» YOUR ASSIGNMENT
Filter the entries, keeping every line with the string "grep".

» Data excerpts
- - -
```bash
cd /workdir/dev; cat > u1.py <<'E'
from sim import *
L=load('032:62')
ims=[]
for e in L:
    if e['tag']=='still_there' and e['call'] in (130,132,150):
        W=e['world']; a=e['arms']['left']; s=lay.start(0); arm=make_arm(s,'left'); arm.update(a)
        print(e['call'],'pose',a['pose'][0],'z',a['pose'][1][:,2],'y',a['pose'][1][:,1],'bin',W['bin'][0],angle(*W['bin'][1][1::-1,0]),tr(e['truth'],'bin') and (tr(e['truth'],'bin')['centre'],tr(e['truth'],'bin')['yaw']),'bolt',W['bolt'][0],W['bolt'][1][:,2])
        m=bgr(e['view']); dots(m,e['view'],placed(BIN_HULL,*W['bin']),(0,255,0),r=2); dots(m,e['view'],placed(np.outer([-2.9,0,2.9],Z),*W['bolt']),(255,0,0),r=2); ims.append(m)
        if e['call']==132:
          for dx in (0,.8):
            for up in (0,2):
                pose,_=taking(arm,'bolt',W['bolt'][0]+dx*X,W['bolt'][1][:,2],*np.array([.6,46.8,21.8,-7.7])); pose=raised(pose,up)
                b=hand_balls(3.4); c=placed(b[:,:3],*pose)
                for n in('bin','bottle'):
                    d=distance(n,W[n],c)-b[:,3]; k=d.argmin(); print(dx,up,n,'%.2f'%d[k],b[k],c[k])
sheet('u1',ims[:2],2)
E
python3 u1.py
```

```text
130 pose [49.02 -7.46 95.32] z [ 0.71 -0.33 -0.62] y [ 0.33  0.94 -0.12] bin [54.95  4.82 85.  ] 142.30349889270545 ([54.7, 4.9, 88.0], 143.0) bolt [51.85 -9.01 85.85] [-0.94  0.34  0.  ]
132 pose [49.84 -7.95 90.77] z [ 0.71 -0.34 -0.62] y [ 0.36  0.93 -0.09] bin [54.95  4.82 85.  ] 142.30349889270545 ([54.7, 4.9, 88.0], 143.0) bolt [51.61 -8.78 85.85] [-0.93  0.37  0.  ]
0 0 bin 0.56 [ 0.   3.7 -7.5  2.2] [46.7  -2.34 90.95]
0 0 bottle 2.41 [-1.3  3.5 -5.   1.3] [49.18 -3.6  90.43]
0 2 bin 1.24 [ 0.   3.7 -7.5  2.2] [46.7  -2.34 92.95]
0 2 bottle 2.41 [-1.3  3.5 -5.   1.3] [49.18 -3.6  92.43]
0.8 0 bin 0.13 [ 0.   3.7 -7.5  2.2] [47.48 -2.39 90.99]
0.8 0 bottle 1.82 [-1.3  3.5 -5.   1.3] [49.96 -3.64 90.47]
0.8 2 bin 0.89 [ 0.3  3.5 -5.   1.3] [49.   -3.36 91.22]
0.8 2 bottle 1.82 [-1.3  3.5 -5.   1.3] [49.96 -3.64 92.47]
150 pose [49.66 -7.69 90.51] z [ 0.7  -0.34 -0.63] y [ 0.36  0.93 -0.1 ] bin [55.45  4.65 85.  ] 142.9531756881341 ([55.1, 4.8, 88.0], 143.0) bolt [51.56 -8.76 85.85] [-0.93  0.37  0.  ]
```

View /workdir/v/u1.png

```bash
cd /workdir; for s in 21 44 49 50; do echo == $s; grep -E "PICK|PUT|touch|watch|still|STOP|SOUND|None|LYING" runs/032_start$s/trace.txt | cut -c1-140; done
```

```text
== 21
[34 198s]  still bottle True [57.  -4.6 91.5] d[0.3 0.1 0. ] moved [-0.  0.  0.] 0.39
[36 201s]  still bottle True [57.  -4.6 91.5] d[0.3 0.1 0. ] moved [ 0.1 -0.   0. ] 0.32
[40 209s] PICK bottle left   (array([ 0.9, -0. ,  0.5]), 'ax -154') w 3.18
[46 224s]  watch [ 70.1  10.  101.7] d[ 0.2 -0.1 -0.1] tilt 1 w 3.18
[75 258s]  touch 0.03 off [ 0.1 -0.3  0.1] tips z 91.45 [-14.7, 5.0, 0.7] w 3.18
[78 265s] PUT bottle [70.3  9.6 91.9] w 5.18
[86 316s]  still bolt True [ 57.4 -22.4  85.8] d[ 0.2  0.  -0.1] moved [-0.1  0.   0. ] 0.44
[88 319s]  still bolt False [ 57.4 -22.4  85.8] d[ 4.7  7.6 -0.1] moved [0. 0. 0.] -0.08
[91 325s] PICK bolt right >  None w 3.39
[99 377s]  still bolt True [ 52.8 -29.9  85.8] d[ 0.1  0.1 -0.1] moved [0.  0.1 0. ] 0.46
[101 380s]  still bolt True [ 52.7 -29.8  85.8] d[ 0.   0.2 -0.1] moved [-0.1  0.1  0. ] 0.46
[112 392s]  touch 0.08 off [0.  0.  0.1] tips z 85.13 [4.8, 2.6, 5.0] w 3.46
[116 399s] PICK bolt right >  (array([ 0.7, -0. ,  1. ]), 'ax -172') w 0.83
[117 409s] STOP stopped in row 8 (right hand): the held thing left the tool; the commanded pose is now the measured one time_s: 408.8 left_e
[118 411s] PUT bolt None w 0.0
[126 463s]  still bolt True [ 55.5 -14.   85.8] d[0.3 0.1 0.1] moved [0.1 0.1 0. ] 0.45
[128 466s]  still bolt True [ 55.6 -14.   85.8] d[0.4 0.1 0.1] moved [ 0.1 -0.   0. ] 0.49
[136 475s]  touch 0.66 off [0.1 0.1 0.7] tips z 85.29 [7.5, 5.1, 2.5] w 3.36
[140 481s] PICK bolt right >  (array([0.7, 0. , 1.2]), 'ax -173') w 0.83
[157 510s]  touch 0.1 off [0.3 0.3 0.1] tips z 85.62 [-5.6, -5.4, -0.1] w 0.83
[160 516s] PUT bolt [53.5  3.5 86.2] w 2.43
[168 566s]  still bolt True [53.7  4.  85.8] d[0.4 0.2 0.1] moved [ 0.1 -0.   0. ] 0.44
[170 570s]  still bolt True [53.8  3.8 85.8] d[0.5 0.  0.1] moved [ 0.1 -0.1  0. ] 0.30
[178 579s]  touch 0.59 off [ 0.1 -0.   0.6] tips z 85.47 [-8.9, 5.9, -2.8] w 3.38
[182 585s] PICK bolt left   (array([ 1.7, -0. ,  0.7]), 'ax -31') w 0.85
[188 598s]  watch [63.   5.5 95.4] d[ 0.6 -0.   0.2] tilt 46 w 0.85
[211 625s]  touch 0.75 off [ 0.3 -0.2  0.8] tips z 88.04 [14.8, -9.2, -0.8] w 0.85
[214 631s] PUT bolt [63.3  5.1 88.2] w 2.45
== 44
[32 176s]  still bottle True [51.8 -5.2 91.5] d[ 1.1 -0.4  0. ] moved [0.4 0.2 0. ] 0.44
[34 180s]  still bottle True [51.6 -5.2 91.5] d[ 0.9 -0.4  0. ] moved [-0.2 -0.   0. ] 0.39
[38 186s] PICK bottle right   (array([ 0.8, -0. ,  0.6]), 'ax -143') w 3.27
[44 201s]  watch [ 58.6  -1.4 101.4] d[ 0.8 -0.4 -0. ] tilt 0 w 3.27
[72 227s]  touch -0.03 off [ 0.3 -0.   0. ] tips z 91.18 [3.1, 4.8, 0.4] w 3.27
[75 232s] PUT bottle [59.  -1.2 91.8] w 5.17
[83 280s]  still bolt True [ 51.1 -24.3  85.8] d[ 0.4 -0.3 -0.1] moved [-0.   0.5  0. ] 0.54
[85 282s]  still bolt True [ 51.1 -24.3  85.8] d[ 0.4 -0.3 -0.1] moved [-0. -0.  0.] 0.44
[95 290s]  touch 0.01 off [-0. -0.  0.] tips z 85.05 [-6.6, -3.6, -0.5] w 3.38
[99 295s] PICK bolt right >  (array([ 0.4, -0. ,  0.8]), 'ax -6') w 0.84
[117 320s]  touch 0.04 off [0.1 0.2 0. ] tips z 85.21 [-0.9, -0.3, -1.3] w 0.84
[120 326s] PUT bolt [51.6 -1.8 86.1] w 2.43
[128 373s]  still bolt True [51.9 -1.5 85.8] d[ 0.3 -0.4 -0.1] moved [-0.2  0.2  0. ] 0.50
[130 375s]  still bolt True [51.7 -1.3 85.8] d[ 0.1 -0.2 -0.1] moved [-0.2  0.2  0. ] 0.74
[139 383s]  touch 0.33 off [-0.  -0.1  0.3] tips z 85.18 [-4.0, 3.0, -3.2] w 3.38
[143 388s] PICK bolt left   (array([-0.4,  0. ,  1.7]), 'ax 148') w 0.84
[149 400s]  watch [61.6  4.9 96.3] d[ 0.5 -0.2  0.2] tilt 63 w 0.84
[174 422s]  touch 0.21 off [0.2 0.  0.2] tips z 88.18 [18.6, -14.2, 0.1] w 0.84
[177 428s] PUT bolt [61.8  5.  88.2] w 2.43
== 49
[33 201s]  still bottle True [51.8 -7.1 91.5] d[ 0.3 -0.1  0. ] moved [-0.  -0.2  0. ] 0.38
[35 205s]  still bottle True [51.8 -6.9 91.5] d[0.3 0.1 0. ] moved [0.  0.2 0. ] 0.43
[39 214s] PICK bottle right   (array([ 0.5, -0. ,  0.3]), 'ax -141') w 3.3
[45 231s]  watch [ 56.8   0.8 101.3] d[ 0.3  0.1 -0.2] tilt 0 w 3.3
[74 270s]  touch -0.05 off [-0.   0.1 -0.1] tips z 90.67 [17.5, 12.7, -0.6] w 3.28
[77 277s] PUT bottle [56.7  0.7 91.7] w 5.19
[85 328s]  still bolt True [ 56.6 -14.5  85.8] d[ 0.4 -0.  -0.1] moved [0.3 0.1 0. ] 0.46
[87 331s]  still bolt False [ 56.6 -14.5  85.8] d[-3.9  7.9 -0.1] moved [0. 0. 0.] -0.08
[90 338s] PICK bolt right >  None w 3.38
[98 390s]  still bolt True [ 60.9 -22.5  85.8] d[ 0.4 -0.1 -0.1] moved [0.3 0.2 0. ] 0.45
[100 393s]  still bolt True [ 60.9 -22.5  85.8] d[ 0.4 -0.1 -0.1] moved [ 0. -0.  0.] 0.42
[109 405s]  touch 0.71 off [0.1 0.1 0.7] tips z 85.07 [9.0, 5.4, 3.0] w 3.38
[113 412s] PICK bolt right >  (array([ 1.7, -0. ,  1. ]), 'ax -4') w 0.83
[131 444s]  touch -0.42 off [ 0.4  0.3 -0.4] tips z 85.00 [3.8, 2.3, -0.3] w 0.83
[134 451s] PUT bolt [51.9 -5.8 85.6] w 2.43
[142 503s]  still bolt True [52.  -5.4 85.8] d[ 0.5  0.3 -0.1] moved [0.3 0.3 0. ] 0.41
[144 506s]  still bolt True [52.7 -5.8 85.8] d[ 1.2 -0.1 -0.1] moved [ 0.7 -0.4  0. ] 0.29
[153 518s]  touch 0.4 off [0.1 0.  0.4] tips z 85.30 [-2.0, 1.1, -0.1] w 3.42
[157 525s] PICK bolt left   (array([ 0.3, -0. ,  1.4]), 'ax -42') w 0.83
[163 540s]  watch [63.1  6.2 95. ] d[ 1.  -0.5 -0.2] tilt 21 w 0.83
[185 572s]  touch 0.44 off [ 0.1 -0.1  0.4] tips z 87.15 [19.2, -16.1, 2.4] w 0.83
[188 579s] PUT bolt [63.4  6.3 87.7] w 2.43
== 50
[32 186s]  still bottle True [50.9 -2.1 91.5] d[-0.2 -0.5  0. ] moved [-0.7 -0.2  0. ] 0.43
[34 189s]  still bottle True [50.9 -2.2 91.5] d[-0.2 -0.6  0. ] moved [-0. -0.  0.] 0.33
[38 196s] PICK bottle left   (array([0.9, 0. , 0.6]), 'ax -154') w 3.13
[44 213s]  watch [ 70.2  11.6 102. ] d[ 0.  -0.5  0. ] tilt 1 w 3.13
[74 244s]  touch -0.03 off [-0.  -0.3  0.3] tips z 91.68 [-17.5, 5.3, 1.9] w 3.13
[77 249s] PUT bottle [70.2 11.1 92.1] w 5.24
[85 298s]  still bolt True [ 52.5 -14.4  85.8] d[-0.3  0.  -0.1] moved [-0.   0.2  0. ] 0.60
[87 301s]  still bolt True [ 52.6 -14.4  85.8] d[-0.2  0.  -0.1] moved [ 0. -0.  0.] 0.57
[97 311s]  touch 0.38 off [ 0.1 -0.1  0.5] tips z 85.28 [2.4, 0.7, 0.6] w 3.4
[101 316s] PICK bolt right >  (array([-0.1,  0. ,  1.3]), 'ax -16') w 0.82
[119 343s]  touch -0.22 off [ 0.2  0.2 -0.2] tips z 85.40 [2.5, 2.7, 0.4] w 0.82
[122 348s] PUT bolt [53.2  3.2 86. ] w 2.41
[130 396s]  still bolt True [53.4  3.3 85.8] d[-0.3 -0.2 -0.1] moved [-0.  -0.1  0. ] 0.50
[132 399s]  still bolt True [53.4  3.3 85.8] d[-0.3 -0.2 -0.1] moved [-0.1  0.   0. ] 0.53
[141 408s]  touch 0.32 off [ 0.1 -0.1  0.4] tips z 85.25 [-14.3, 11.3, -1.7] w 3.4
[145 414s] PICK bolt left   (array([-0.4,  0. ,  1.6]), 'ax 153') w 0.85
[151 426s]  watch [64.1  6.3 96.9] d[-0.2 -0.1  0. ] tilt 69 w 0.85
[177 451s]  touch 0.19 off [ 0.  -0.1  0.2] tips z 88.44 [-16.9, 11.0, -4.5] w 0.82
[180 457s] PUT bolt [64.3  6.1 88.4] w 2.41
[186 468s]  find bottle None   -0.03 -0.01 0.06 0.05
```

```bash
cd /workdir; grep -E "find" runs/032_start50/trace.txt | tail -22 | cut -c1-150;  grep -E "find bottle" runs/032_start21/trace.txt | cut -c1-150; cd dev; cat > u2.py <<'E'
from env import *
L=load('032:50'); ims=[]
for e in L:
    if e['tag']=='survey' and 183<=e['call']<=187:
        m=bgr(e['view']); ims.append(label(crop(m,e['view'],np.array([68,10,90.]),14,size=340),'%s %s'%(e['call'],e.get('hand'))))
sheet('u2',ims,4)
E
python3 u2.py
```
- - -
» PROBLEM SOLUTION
cd /workdir; for s in 21 44 49 50; do echo == $s; grep -E "PICK|PUT|touch|watch|still|STOP|SOUND|None|LYING" runs/032_start$s/trace.txt | cut -c1-140; done
cd /workdir; grep -E "find" runs/032_start50/trace.txt | tail -22 | cut -c1-150;  grep -E "find bottle" runs/032_start21/trace.txt | cut -c1-150; cd dev; cat > u2.py <<'E'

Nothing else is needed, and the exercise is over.